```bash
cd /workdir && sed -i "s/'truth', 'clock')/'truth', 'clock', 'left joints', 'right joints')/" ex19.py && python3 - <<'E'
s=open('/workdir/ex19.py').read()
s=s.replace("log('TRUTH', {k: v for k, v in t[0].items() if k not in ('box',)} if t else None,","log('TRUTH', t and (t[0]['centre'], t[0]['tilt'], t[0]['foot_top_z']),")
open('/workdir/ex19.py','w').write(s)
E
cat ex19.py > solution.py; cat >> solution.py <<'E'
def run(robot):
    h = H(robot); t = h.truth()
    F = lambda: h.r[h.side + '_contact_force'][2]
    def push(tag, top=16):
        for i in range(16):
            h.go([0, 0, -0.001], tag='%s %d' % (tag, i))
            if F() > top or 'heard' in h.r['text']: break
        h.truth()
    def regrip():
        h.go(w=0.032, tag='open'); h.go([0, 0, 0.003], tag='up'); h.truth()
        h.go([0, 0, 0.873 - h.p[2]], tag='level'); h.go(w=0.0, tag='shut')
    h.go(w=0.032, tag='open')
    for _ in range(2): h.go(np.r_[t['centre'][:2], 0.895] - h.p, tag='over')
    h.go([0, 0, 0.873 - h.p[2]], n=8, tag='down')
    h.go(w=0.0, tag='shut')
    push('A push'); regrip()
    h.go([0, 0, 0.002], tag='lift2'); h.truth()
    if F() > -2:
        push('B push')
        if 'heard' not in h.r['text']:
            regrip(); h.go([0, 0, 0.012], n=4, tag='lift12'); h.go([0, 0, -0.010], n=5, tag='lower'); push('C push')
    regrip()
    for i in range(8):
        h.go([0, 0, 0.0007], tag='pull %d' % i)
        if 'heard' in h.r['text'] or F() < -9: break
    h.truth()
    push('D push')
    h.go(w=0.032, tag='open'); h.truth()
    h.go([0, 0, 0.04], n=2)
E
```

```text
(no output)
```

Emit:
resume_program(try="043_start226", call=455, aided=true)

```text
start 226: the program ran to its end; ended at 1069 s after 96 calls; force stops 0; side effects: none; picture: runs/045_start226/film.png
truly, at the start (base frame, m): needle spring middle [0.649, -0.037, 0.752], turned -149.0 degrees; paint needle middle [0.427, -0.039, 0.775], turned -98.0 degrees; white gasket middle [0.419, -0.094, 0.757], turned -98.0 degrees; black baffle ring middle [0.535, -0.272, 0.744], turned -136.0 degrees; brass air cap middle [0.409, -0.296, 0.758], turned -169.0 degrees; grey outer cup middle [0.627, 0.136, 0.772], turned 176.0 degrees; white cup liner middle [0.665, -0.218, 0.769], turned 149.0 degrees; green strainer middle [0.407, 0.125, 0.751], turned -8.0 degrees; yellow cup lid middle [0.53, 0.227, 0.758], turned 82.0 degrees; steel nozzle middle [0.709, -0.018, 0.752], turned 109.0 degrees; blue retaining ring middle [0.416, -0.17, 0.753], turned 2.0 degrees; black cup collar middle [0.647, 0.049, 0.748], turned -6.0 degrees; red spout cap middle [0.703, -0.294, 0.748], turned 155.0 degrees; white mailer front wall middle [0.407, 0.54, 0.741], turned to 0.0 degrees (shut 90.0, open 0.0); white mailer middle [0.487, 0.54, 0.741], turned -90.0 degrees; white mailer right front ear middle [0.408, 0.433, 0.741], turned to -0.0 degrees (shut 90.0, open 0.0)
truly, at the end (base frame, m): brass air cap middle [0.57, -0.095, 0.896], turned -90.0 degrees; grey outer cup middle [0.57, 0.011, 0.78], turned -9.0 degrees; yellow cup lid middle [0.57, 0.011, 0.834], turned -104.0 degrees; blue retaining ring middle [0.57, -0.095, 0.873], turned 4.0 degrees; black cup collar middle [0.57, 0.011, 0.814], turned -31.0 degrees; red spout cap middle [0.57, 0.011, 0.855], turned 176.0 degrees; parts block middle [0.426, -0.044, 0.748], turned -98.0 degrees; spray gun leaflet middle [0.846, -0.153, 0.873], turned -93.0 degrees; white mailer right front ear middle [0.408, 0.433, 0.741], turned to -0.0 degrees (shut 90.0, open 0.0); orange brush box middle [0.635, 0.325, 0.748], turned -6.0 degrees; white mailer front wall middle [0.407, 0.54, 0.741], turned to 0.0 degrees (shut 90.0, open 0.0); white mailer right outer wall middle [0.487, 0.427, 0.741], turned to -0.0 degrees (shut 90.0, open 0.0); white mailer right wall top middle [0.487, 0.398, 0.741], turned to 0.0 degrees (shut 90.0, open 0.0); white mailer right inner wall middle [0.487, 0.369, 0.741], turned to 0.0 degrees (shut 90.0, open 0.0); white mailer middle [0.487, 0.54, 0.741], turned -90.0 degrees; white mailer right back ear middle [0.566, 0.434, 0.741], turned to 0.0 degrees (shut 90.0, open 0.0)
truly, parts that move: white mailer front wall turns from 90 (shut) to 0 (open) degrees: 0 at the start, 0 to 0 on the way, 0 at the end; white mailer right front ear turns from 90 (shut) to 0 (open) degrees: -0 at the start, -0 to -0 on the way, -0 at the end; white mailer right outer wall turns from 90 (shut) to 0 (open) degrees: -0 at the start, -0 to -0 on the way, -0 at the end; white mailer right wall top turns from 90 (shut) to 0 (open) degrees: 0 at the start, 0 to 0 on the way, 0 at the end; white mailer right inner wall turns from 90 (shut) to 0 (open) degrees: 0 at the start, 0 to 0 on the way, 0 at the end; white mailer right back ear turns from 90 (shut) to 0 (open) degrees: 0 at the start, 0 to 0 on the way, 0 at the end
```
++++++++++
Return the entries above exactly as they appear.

```bash
cd /workdir && sed -i "s/'truth', 'clock')/'truth', 'clock', 'left joints', 'right joints')/" ex19.py && python3 - <<'E'
s=open('/workdir/ex19.py').read()
s=s.replace("log('TRUTH', {k: v for k, v in t[0].items() if k not in ('box',)} if t else None,","log('TRUTH', t and (t[0]['centre'], t[0]['tilt'], t[0]['foot_top_z']),")
open('/workdir/ex19.py','w').write(s)
E
cat ex19.py > solution.py; cat >> solution.py <<'E'
def run(robot):
    h = H(robot); t = h.truth()
    F = lambda: h.r[h.side + '_contact_force'][2]
    def push(tag, top=16):
        for i in range(16):
            h.go([0, 0, -0.001], tag='%s %d' % (tag, i))
            if F() > top or 'heard' in h.r['text']: break
        h.truth()
    def regrip():
        h.go(w=0.032, tag='open'); h.go([0, 0, 0.003], tag='up'); h.truth()
        h.go([0, 0, 0.873 - h.p[2]], tag='level'); h.go(w=0.0, tag='shut')
    h.go(w=0.032, tag='open')
    for _ in range(2): h.go(np.r_[t['centre'][:2], 0.895] - h.p, tag='over')
    h.go([0, 0, 0.873 - h.p[2]], n=8, tag='down')
    h.go(w=0.0, tag='shut')
    push('A push'); regrip()
    h.go([0, 0, 0.002], tag='lift2'); h.truth()
    if F() > -2:
        push('B push')
        if 'heard' not in h.r['text']:
            regrip(); h.go([0, 0, 0.012], n=4, tag='lift12'); h.go([0, 0, -0.010], n=5, tag='lower'); push('C push')
    regrip()
    for i in range(8):
        h.go([0, 0, 0.0007], tag='pull %d' % i)
        if 'heard' in h.r['text'] or F() < -9: break
    h.truth()
    push('D push')
    h.go(w=0.032, tag='open'); h.truth()
    h.go([0, 0, 0.04], n=2)
E
```

```text
(no output)
```

Emit:
resume_program(try="043_start226", call=455, aided=true)

```text
start 226: the program ran to its end; ended at 1069 s after 96 calls; force stops 0; side effects: none; picture: runs/045_start226/film.png
truly, at the start (base frame, m): needle spring middle [0.649, -0.037, 0.752], turned -149.0 degrees; paint needle middle [0.427, -0.039, 0.775], turned -98.0 degrees; white gasket middle [0.419, -0.094, 0.757], turned -98.0 degrees; black baffle ring middle [0.535, -0.272, 0.744], turned -136.0 degrees; brass air cap middle [0.409, -0.296, 0.758], turned -169.0 degrees; grey outer cup middle [0.627, 0.136, 0.772], turned 176.0 degrees; white cup liner middle [0.665, -0.218, 0.769], turned 149.0 degrees; green strainer middle [0.407, 0.125, 0.751], turned -8.0 degrees; yellow cup lid middle [0.53, 0.227, 0.758], turned 82.0 degrees; steel nozzle middle [0.709, -0.018, 0.752], turned 109.0 degrees; blue retaining ring middle [0.416, -0.17, 0.753], turned 2.0 degrees; black cup collar middle [0.647, 0.049, 0.748], turned -6.0 degrees; red spout cap middle [0.703, -0.294, 0.748], turned 155.0 degrees; white mailer front wall middle [0.407, 0.54, 0.741], turned to 0.0 degrees (shut 90.0, open 0.0); white mailer middle [0.487, 0.54, 0.741], turned -90.0 degrees; white mailer right front ear middle [0.408, 0.433, 0.741], turned to -0.0 degrees (shut 90.0, open 0.0)
truly, at the end (base frame, m): brass air cap middle [0.57, -0.095, 0.896], turned -90.0 degrees; grey outer cup middle [0.57, 0.011, 0.78], turned -9.0 degrees; yellow cup lid middle [0.57, 0.011, 0.834], turned -104.0 degrees; blue retaining ring middle [0.57, -0.095, 0.873], turned 4.0 degrees; black cup collar middle [0.57, 0.011, 0.814], turned -31.0 degrees; red spout cap middle [0.57, 0.011, 0.855], turned 176.0 degrees; parts block middle [0.426, -0.044, 0.748], turned -98.0 degrees; spray gun leaflet middle [0.846, -0.153, 0.873], turned -93.0 degrees; white mailer right front ear middle [0.408, 0.433, 0.741], turned to -0.0 degrees (shut 90.0, open 0.0); orange brush box middle [0.635, 0.325, 0.748], turned -6.0 degrees; white mailer front wall middle [0.407, 0.54, 0.741], turned to 0.0 degrees (shut 90.0, open 0.0); white mailer right outer wall middle [0.487, 0.427, 0.741], turned to -0.0 degrees (shut 90.0, open 0.0); white mailer right wall top middle [0.487, 0.398, 0.741], turned to 0.0 degrees (shut 90.0, open 0.0); white mailer right inner wall middle [0.487, 0.369, 0.741], turned to 0.0 degrees (shut 90.0, open 0.0); white mailer middle [0.487, 0.54, 0.741], turned -90.0 degrees; white mailer right back ear middle [0.566, 0.434, 0.741], turned to 0.0 degrees (shut 90.0, open 0.0)
truly, parts that move: white mailer front wall turns from 90 (shut) to 0 (open) degrees: 0 at the start, 0 to 0 on the way, 0 at the end; white mailer right front ear turns from 90 (shut) to 0 (open) degrees: -0 at the start, -0 to -0 on the way, -0 at the end; white mailer right outer wall turns from 90 (shut) to 0 (open) degrees: -0 at the start, -0 to -0 on the way, -0 at the end; white mailer right wall top turns from 90 (shut) to 0 (open) degrees: 0 at the start, 0 to 0 on the way, 0 at the end; white mailer right inner wall turns from 90 (shut) to 0 (open) degrees: 0 at the start, 0 to 0 on the way, 0 at the end; white mailer right back ear turns from 90 (shut) to 0 (open) degrees: 0 at the start, 0 to 0 on the way, 0 at the end
```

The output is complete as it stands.